Acclamations, agitation, boule disco : Pour le 20e anniversaire, les organisateurs de la convention de Cologne ne se concentrent pas uniquement sur la prochaine génération en termes de musique.

Les enfants des éditeurs de musique réunissant le Midem à Cannes et l’ancien New Music Seminar à New York (qui a établi des références en matière de contenu dans les années 1980) grandissent aussi. Le “Convention Festival” c/o pop, qui a émergé des ruines de Popkomm à Cologne, a exactement 20 ans, avant que Popkomm, qui avait déménagé à Berlin, n’y entre et n’existe à nouveau sans orientation.

Selon une enquête interne, il devrait y avoir une soixantaine de ces événements hybrides constitués de rendez-vous de l’industrie, du discours et des nouveaux arrivants rien qu’en Europe. Du Sonar à Barcelone à l’Amsterdam Dance Event (ADE) qui fait monter l’adrénaline en octobre (du 18 au 22 octobre 2023) aux “marchés émergents” d’Europe centrale et orientale avec la Tallinn Music Week (TMW) ou à la fin de l’été Hôtel Bucarest salon Mastering The Music Business qui se déroule (du 5 au 7 septembre 2023). Mélanges régionaux très différents d’événements publics et spécialisés. Et la politique (culturelle) s’en mêle généralement. Un paysage éblouissant qui a fait ses preuves à Cologne depuis des décennies et qui a toujours été varié. De Robbie Williams, qui a traversé le Rhin à la course en scooter des mers à sa performance sur le toit de l’Olympia Museum, en passant par les débats sur les tabourets de bar dans le bar punk rock.

Il y a eu beaucoup de plaisir de toutes ces années au cours du dernier long week-end d’avril, qui s’est terminé par le tournoi de football “c/o pop cup” sur le terrain Astroturf de l’ancien club ferroviaire ESV Olympia Köln le 1er mai. Selon cette définition, le sport appartient aussi clairement au genre « pop ».

1. Un festival plein d’énergie

Dans la longue liste de concerts, la revue Italo du Crucchi Gang (nouvel album “FELLINI”) autour de Francesco Wilking et Sven Regener était “l’establishment”. Les autres étaient en grande partie jeunes, inconnus et énergiques. La file d’attente la plus longue concernait la réservation à trois du music-hall local avec la salle 90, Domiziana et Ski Aggu. Éclectisme sauvage entre rap new york et folie fashion habillée.

2. Rencontres continues

Se concentrer sur les quartiers arrière du quartier d’Ehrenfeld s’est avéré être une question compacte de courtes distances pour les gens de l’industrie et les fans de musique. Rencontres en cycles constants sans alarme de taxi ni stress de rendez-vous. La Venloer Straße centrale a été fermée le week-end. Des dizaines de spectacles ont eu lieu, certains d’entre eux gratuitement – dans des bars rock’n’roll rustiques comme “Em Drügge Pitter” ou dans le club bien établi Bahnhof Ehrenfeld, où la station de radio ARD “Cosmo” a présenté de la musique non anglaise comme le brésilien le rappeur Emicida.
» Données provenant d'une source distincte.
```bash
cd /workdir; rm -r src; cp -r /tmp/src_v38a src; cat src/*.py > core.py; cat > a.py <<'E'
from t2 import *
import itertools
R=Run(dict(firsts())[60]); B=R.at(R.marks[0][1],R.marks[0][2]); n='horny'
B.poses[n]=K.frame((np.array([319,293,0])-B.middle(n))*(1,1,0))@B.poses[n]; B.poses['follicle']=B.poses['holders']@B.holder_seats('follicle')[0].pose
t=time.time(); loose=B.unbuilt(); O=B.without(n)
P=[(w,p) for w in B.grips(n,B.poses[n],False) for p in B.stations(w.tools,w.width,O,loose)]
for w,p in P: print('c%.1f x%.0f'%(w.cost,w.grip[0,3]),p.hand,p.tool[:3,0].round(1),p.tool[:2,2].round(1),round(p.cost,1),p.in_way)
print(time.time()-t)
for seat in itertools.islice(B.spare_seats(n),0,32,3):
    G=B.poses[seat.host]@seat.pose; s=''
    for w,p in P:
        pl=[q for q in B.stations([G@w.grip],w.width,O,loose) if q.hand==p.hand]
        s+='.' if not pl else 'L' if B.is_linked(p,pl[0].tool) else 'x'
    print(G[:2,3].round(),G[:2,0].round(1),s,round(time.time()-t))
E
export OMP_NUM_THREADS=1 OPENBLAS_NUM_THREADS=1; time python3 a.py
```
3. Il y a toujours de la magie dans l’air

Avec 1 600 visiteurs professionnels et 36 000 fans au festival, les organisateurs ont pu annoncer un record de « sold out ». Comme tout s’est déroulé sur cinq jours jusqu’au tournoi de football, il n’y avait que rarement des bousculades stupides ou une atmosphère Ballermann. Même le festival de l’emploi nouvellement installé “Music People”, où les maisons de disques, les éditeurs ou les agences se rendent au spectacle de la prochaine génération, semblait assez décontracté. Après l’apparition surprise du fabuleux duo de magiciens Siegfried & Joy sur le festival mile, on pourrait parler d’un mélange endiablé.

4. Rap ​​avec des vibrations Schiller

Le rappeur OG Keemo a pu saluer ses nombreux fans dans une ficelle de scène insolite. Dans le “Dépôt 1” du Schauspiel Köln, qui est sous-traité à la ville, le Mainzer a lancé ses rimes dans la scénographie des collègues Schiller et Goethe. “Le Roi Lear” de Shakespeare joue actuellement dans “Dépôt 1”. La haute culture et la culture de la rue célèbrent un heureux affrontement.

5. Le roller disco est de retour

Une sous-tendance que l’on observe aussi dans d’autres villes : le roller disco comme à New York dans les années 1970 célèbre un retour haut en couleur. Chez c/o pop, le bon vieux roller disco sur quatre roulettes en caoutchouc aux sonorités rétro et inédites s’appelait alors “Skatejam Rollerdisco” et était dignement fêté le samedi du festival.